Fundamentals 9 min read

Understanding the CAP Theorem Through a Real‑World Memory Service Story

This article uses a relatable memory‑service scenario to illustrate the CAP theorem, explaining how consistency, availability, and partition tolerance cannot all be achieved simultaneously in distributed systems and exploring practical trade‑offs through successive design attempts.

Efficient Ops
Efficient Ops
Efficient Ops
Understanding the CAP Theorem Through a Real‑World Memory Service Story

CAP Theory Overview

The CAP theorem states that a distributed system can satisfy at most two of the following three properties: Consistency, Availability, and Partition Tolerance.

This piece explains the theorem with a simple, everyday example.

1. The Memory Company Launches

A person starts a "Memory Company" that records customers' requests (e.g., remembering a birthday) and charges a small fee per request.

Memory Company – Your things will never be forgotten. Call 400‑888‑8888 to store or retrieve information.

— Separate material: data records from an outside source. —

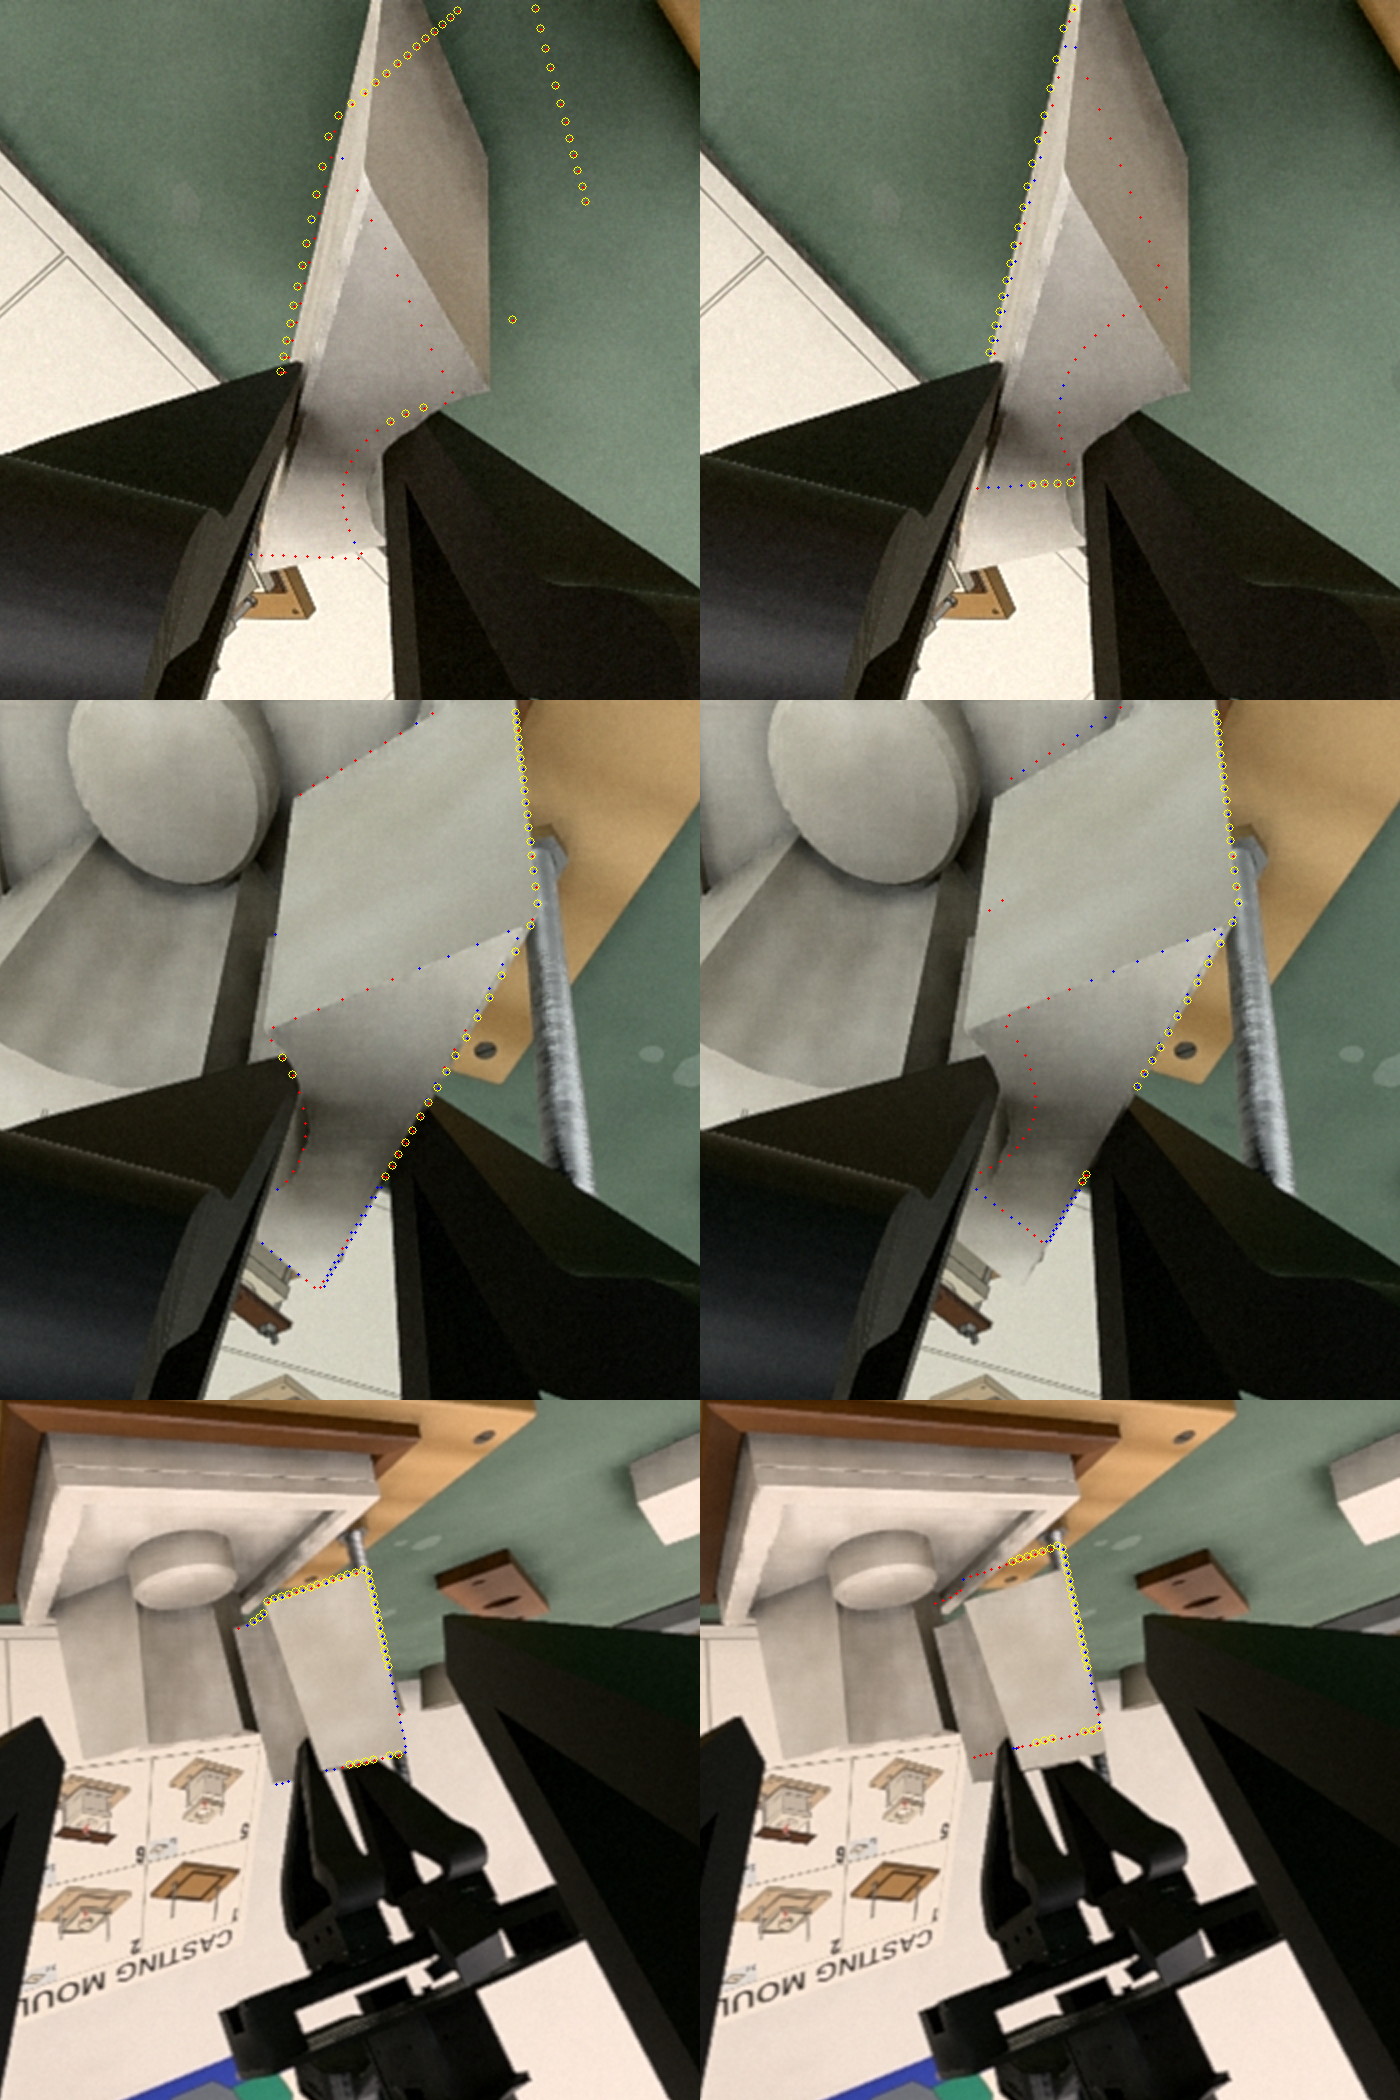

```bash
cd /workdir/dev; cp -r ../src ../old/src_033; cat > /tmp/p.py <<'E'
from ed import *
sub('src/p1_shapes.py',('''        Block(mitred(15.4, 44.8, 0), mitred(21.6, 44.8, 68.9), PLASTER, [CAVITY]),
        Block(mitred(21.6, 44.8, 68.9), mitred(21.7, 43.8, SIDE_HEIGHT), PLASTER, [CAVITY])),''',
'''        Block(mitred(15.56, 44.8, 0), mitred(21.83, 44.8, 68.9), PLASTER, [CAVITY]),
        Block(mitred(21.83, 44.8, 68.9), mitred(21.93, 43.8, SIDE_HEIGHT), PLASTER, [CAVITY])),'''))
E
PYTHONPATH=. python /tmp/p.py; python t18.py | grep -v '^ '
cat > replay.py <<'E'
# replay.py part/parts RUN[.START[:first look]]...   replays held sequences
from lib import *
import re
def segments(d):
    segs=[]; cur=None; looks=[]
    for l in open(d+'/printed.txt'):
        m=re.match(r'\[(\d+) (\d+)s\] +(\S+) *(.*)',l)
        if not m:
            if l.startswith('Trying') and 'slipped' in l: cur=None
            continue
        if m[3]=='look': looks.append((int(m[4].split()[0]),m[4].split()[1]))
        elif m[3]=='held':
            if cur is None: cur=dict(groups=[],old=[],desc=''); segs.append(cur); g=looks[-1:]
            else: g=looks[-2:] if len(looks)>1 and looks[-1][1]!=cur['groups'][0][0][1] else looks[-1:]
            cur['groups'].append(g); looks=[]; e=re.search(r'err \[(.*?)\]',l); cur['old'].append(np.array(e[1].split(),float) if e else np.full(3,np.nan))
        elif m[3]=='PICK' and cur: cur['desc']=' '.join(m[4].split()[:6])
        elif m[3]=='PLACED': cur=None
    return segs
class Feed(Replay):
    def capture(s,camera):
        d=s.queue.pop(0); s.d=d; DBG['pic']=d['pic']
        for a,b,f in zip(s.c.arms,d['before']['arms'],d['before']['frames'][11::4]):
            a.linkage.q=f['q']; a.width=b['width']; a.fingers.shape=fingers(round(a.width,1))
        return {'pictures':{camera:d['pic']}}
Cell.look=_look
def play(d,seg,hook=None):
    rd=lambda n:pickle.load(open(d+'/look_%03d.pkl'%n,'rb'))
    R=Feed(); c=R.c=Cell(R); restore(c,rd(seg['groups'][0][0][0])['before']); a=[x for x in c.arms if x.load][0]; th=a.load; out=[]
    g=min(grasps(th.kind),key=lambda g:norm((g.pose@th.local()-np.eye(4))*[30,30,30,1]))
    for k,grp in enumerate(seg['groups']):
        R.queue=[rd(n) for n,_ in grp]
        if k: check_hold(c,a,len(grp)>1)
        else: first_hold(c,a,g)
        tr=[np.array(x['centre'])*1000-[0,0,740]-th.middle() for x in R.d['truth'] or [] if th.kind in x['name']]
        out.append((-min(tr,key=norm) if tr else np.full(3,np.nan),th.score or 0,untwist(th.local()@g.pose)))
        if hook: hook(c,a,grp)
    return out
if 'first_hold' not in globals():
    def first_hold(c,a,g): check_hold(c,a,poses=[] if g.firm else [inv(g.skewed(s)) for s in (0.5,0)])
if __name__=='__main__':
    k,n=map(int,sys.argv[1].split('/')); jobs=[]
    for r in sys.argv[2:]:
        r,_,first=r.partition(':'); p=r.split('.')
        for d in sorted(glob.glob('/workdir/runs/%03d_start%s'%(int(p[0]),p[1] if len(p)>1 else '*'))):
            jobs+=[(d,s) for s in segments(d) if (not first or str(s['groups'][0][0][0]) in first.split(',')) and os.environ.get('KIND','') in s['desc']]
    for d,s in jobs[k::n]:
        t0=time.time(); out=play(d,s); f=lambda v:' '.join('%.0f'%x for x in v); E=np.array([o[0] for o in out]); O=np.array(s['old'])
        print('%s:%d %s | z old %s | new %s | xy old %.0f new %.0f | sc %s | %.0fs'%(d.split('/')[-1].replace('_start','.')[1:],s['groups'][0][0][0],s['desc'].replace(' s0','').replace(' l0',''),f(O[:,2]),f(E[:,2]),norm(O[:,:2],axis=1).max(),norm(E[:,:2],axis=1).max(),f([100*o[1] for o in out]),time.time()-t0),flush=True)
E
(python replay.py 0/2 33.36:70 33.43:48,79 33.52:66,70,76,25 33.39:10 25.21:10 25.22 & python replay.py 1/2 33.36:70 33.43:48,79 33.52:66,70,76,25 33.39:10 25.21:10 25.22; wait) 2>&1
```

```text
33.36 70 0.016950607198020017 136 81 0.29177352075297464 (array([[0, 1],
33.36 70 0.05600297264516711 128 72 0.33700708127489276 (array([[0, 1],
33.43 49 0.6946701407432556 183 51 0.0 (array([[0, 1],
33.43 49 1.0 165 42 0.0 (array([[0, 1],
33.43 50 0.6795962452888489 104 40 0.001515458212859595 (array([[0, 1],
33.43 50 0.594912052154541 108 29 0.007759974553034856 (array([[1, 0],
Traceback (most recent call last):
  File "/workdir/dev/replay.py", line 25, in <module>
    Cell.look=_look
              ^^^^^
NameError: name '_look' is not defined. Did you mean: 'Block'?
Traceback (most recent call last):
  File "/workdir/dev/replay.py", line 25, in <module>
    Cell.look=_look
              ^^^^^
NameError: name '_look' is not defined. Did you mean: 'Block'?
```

Charge: 10 CNY per request.

Example phone conversation shows how a request is recorded.

2. Business Expands

As demand grows, the single operator becomes a bottleneck; customers wait longer and service is unavailable when the operator is sick.

The solution: both the operator and his spouse answer calls, with a router directing calls to either of them.

3. Inconsistent Service

After the new plan, a customer named John asks for a flight schedule that was never recorded because only one person handled the call, leading to an inconsistency between the two records.

This illustrates the consistency problem: different nodes may have divergent data.

4. Fixing Consistency

The operator proposes that whenever a record request is received, both parties update their notebooks simultaneously, ensuring both have the same data.

This approach sacrifices availability because a record cannot be processed if one party is absent.

5. A Better Approach

If both are present, they record together; if one is absent, the request is emailed to the absent party, who updates the notebook the next day before handling new requests.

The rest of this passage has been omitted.